10 Timeframes: Paul Ford

Curator: Sam Potts
date: June 21, 2013
Categories: Experience Design
Tags: narrative, time, writing
Totally unofficial title card.

Does writing count as design? For the purposes of this post and this blog, I’ll say yes—although I adamantly maintain that writing is writing and design is design, plus you have to qualify “design” and say that graphic design is graphic design, since graphic design surely isn’t furniture design.

But is a piece of writing designed? Well, yeah. That’s what narrative is, after all. 

The design of Paul Ford’s talk, delivered as the closing keynote at the School of Visual Arts M.F.A. program’s Interaction Design Festival in 2012, hangs on a meta-chronology (forgive me) in which Ford segments the talk itself into various timeframes. Each is relative to units of marking time: the century, the year, the age of the universe and so on:

I've been talking for around a minute now. If this speech was a century long we’d be ending the first decade. If it were the 20th century we’d be thinking about getting a telephone installed and wondering if we should trade in our horse for a car. Depending on where we lived, of course. (1)

If this speech was 20 years long then, right now, AltaVista would be the dominant search engine, and AOL and Yahoo! would be the most important sites on the web. (3)

As a  piece of design, the essay holds your attention with this framework of time slicing. It’s just complicated enough that you have to think a little about structure, but it’s not so technical or obtuse that you get disoriented. You feel the structure as you would a well-worked grid on the page.

There are some terrific little throwaway bits like:

I can never remember if we are supposed to live each day as it were our last, or if it’s the first day of the rest of our lives. It’s hard to tell sometimes. 

And later, this:

The sensible thing for a keynote speech like this is for me to get up and talk about your time, about how to value it. And you might think that’s what I’ve been doing. But it’s not. I don't worry much about your personal particular time. You’re free; go forth and do what you want. 

And then, late in the game, this lovely passage:

The only unit of time that matters is heartbeats. Even if the world were totally silent, even in a dark room covered in five layers of foam, you’d be able to count your own heartbeats.

When you get on a plane and travel you go 15 heartbeats per mile. That is, in the time it takes to travel a mile in flight your heart beats 15 times.

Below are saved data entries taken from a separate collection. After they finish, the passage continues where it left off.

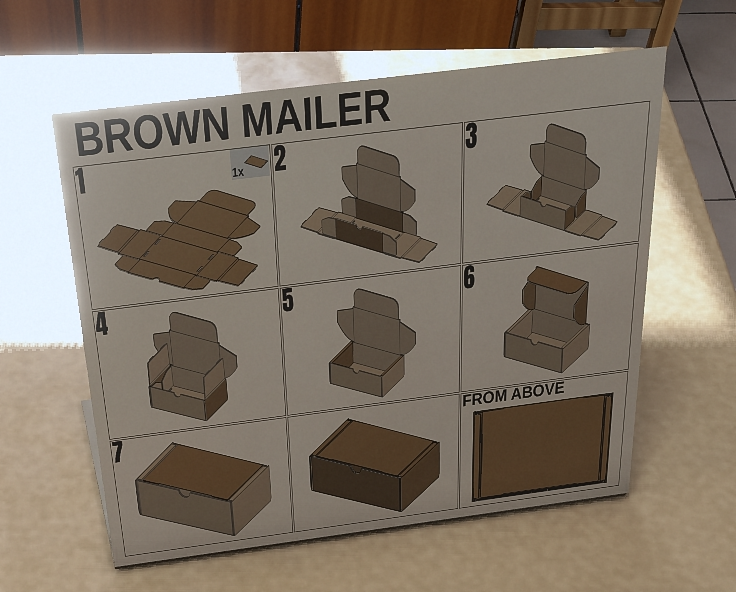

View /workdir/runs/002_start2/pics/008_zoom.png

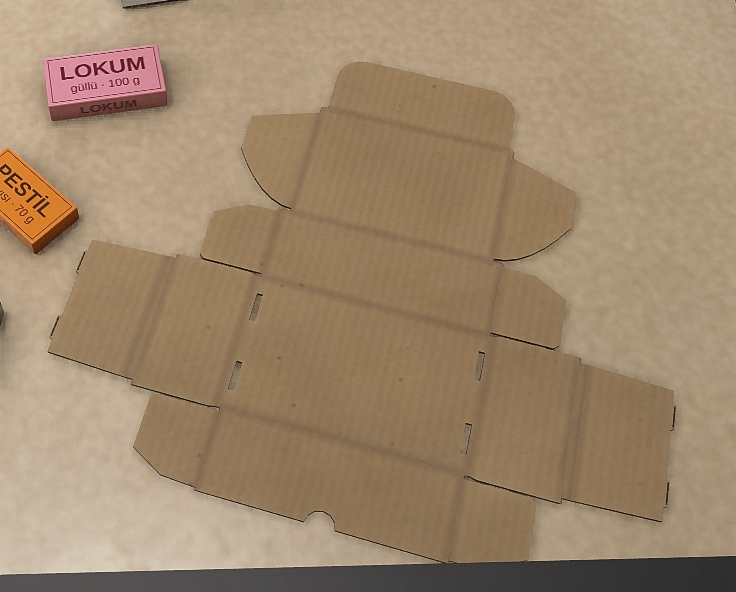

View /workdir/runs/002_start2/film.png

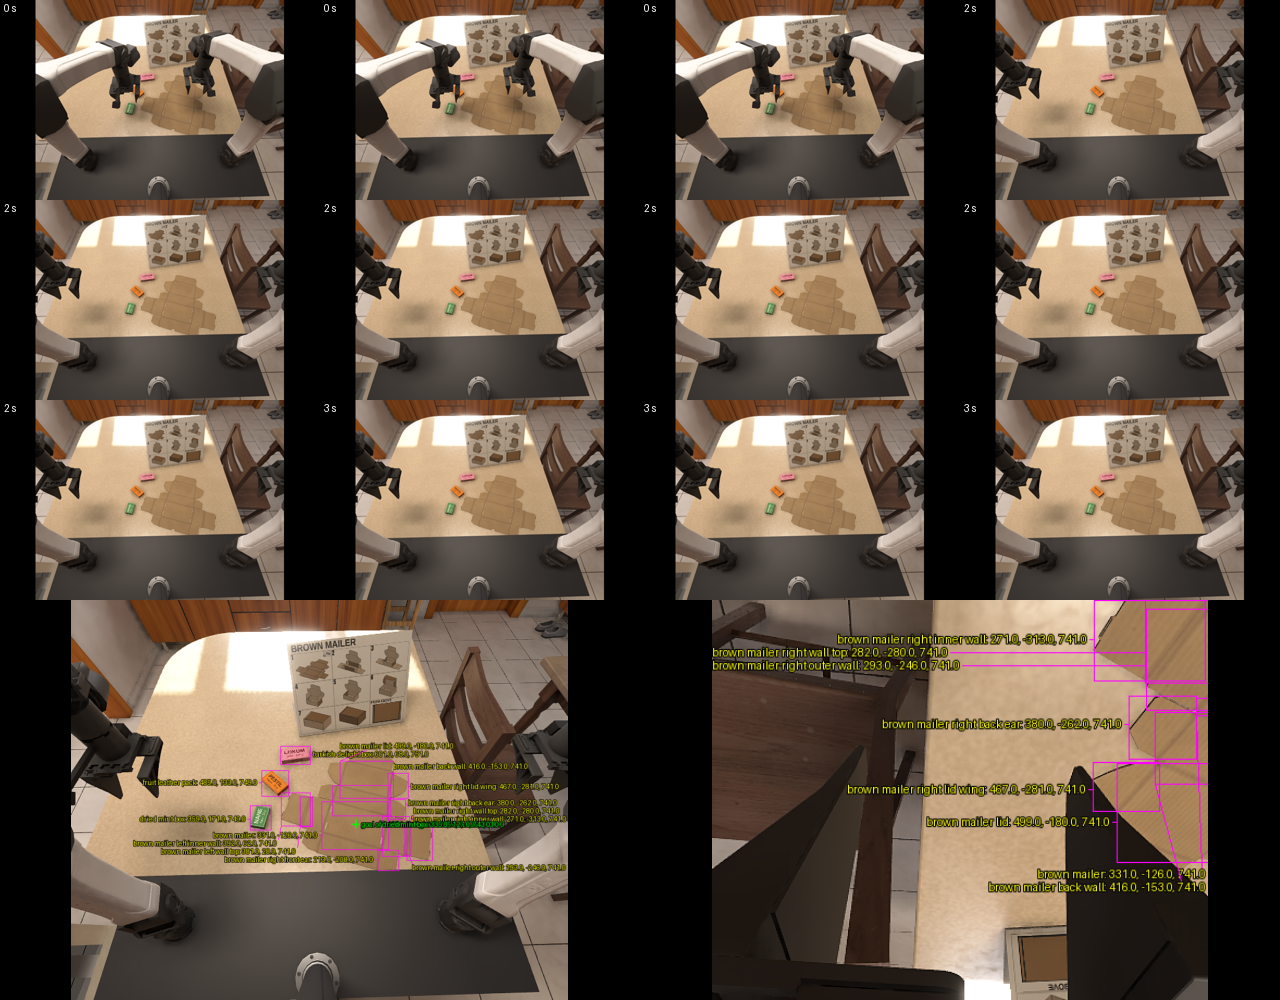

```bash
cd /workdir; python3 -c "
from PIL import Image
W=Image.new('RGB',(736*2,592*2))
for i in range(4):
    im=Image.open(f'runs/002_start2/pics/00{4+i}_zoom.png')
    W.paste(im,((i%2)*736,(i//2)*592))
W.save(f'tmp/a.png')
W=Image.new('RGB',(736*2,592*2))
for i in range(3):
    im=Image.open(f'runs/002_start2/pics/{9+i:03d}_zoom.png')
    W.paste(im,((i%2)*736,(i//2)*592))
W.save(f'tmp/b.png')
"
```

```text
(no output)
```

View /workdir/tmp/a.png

On a train your heart might beat 250 times per mile.

And we count this up and we make sense of it. We’re constantly switching accelerations; we’re jumping between time frames. (8)

Since the piece was originally delivered as a keynote, it has to have some kind of point, some wisdom. The point that Ford is working to, ostensibly about time, really turns out to be about consideration. He says:

And that’s my point, and it’s a simple point. The time you spend is not your own. You are, as a class of human beings, responsible for more pure raw time, broken into more units, than almost anyone else. You spent two years learning, focusing, exploring, but that was your time; now you are about to spend whole decades, whole centuries, of cumulative moments, of other people’s time. People using your systems, playing with your toys, fiddling with your abstractions. And I want you to ask yourself when you make things, when you prototype interactions, am I thinking about my own clock, or the user’s? (10)

All this time, you have been thinking about time and that wasn’t the point at all. You’ve been using your mind through the whole thing to keep track of something you thought was important, but then what is asked of you? Be empathetic. be considerate. Be, as a designer, a responsible citizen of the economy of attention that revolves around the only truly priceless currency we have: time.